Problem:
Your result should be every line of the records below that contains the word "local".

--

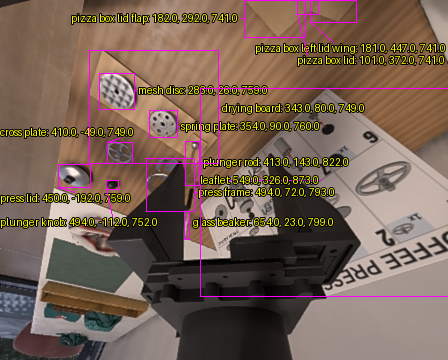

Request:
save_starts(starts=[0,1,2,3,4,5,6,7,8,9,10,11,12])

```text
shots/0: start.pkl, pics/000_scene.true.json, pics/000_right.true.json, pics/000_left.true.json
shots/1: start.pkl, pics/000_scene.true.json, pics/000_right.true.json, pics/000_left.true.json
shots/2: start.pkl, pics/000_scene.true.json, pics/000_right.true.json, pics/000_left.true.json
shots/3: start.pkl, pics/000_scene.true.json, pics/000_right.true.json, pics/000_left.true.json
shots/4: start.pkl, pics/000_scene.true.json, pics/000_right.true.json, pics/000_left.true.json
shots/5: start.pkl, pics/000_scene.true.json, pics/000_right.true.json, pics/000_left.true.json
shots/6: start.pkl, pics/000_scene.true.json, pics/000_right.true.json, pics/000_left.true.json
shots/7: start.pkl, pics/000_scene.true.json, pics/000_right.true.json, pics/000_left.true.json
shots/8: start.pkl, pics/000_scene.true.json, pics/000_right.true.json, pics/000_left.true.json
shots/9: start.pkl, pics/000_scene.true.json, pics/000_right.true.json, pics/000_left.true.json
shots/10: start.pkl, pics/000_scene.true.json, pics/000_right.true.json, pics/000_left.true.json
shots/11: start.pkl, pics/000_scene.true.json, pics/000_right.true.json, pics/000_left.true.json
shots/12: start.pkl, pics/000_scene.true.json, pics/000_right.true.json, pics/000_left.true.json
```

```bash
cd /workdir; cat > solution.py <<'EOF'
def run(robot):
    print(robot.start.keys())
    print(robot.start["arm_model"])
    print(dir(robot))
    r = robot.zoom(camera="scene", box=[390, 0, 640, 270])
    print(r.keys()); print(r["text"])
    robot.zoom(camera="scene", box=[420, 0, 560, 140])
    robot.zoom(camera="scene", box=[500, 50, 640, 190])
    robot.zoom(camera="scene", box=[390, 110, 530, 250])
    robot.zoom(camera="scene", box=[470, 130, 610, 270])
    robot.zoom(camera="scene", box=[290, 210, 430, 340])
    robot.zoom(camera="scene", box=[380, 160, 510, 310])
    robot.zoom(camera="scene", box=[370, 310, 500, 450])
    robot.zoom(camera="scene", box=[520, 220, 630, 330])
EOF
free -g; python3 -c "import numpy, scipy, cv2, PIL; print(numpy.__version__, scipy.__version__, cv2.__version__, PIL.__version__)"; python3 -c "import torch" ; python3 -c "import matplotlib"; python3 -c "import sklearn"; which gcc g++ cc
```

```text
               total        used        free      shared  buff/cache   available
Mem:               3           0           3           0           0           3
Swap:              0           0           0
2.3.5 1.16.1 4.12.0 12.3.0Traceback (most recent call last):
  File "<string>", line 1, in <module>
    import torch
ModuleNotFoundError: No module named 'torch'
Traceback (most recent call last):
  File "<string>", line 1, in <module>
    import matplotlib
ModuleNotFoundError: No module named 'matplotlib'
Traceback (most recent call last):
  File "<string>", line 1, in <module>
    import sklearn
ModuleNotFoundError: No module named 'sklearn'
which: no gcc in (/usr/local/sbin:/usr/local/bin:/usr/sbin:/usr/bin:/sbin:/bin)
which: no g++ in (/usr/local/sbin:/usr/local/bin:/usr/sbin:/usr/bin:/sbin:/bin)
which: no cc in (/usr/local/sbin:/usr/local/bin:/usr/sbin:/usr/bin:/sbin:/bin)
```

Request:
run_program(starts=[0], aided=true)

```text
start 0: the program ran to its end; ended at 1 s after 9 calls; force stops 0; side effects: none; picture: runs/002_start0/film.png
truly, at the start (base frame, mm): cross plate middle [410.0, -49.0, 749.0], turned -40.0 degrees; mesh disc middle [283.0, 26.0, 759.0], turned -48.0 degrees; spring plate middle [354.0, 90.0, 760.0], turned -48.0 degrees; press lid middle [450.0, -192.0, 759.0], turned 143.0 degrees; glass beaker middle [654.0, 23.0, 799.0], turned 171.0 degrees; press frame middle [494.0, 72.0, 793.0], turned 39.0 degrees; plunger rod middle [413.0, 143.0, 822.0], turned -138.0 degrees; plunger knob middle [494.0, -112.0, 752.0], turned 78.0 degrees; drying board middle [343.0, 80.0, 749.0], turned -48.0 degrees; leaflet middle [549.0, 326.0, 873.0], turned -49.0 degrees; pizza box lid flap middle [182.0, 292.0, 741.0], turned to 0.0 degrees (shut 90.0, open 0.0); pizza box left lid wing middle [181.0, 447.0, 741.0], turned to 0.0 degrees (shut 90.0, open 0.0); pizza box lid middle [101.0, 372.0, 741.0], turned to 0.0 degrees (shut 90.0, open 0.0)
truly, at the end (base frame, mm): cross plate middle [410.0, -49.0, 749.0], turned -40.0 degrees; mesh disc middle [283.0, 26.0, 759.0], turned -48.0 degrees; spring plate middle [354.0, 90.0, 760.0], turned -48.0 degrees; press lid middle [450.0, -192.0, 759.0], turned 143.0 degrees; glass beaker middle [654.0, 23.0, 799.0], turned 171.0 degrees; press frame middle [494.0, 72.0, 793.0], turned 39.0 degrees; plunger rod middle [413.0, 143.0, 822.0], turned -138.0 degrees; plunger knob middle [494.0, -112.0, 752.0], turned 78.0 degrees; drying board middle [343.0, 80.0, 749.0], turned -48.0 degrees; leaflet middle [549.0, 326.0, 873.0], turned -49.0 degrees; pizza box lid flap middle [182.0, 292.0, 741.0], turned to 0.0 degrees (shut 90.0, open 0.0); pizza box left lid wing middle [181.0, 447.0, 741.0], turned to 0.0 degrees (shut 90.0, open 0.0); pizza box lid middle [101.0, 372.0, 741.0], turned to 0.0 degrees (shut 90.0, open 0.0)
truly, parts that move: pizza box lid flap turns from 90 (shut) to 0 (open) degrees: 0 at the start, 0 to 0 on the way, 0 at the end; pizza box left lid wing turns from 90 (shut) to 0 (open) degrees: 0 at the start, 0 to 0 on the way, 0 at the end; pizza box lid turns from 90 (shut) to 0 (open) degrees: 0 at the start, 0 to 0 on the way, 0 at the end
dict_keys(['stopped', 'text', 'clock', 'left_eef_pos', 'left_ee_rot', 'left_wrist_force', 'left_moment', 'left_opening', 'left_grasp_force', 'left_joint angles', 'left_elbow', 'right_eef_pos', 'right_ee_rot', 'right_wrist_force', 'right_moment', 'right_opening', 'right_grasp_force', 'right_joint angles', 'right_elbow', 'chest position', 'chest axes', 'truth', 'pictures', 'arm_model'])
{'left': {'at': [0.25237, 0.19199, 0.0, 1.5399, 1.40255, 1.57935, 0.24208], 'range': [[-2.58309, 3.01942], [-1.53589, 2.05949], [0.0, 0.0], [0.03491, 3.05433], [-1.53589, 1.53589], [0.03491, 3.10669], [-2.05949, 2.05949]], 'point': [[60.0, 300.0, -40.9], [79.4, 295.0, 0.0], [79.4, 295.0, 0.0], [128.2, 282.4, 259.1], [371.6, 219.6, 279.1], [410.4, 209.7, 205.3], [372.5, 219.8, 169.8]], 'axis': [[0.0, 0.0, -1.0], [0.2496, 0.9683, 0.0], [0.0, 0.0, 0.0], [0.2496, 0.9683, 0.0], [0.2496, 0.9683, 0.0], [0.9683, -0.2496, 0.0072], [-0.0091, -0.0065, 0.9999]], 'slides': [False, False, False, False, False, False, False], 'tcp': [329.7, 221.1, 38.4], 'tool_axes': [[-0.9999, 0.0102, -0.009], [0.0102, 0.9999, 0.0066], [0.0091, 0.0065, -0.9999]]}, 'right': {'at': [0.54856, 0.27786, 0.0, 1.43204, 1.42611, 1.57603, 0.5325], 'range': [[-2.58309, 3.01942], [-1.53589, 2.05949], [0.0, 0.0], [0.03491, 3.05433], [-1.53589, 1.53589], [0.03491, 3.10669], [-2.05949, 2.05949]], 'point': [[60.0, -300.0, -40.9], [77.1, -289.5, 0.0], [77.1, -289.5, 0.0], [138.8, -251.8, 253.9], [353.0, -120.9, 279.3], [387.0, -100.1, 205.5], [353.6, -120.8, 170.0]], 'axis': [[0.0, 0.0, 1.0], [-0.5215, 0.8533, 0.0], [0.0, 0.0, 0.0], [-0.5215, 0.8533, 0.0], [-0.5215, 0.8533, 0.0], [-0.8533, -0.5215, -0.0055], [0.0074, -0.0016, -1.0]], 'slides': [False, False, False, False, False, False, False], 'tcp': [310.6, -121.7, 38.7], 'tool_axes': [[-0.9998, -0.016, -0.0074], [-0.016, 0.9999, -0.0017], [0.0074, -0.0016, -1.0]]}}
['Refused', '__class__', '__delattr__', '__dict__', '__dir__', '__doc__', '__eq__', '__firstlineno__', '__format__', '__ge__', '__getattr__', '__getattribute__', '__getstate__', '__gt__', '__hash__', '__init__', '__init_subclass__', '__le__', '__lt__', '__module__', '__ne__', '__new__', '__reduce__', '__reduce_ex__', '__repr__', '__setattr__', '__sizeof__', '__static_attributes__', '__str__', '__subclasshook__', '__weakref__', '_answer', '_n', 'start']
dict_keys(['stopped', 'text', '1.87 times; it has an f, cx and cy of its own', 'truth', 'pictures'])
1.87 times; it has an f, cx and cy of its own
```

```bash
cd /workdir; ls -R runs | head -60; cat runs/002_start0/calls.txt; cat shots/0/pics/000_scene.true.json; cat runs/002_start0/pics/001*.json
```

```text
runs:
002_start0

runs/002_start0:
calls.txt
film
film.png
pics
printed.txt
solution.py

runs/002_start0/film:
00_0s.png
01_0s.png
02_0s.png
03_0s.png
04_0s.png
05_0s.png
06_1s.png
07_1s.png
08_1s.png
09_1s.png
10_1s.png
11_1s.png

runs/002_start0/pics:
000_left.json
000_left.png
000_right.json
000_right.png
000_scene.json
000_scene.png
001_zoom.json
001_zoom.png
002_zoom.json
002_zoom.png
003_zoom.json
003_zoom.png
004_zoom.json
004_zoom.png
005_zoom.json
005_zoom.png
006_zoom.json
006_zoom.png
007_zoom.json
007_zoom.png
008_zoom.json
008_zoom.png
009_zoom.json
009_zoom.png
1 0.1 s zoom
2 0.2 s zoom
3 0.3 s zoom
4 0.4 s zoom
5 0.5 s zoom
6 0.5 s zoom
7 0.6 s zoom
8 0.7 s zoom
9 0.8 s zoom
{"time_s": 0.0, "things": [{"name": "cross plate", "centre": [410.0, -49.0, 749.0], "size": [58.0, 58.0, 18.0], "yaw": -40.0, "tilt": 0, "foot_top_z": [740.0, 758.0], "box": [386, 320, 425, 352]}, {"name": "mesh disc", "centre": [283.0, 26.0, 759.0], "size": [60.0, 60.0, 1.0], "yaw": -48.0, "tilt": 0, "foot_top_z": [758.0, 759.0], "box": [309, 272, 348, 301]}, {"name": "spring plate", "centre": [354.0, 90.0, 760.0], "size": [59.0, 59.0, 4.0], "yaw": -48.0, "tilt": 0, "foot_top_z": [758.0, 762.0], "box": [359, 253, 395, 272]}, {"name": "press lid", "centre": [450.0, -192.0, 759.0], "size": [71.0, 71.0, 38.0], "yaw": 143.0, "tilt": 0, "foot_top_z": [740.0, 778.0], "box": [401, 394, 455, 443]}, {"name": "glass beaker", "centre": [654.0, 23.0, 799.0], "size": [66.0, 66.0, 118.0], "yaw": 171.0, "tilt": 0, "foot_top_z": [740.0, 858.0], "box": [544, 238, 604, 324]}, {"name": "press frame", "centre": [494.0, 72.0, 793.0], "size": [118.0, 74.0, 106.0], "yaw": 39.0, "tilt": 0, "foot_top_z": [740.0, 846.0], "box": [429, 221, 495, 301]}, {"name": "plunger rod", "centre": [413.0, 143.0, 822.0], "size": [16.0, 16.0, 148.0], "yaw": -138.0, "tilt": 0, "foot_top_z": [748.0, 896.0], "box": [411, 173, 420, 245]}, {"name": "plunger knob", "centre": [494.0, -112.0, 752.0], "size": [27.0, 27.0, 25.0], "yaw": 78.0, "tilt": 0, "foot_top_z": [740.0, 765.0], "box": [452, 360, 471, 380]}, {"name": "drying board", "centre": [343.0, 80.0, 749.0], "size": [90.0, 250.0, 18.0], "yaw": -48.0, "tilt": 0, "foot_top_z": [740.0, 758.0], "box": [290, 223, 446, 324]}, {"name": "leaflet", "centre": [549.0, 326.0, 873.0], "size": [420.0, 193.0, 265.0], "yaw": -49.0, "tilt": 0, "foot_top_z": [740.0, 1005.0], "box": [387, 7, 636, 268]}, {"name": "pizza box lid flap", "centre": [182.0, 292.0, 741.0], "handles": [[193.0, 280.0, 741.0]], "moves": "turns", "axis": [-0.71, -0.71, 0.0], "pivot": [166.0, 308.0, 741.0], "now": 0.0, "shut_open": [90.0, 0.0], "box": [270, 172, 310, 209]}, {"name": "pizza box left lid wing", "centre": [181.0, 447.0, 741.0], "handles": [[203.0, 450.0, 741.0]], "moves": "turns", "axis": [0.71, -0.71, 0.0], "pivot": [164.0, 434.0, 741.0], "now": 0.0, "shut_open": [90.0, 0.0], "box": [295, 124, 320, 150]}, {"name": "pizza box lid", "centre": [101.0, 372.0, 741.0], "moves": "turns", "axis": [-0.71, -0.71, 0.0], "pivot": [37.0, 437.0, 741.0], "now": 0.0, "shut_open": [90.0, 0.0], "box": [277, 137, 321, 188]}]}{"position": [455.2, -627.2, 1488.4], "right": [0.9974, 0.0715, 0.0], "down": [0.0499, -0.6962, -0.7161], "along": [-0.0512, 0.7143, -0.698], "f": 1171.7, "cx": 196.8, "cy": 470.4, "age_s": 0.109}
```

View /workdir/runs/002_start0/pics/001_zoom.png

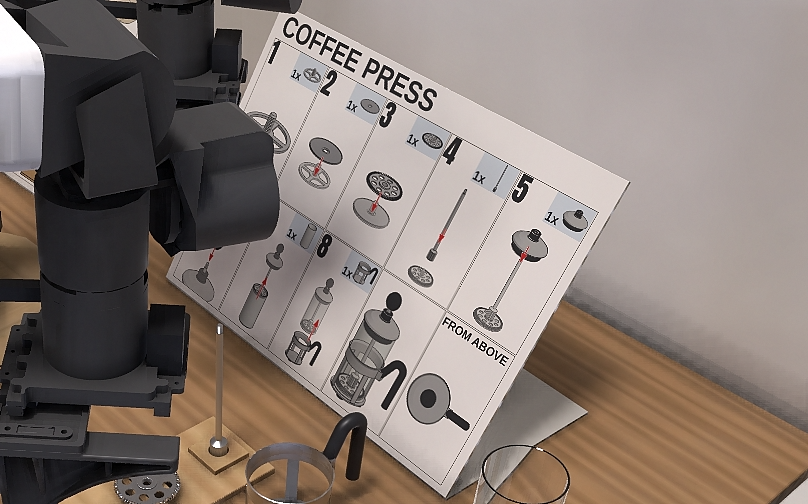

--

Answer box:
which: no gcc in (/usr/local/sbin:/usr/local/bin:/usr/sbin:/usr/bin:/sbin:/bin)
which: no g++ in (/usr/local/sbin:/usr/local/bin:/usr/sbin:/usr/bin:/sbin:/bin)
which: no cc in (/usr/local/sbin:/usr/local/bin:/usr/sbin:/usr/bin:/sbin:/bin)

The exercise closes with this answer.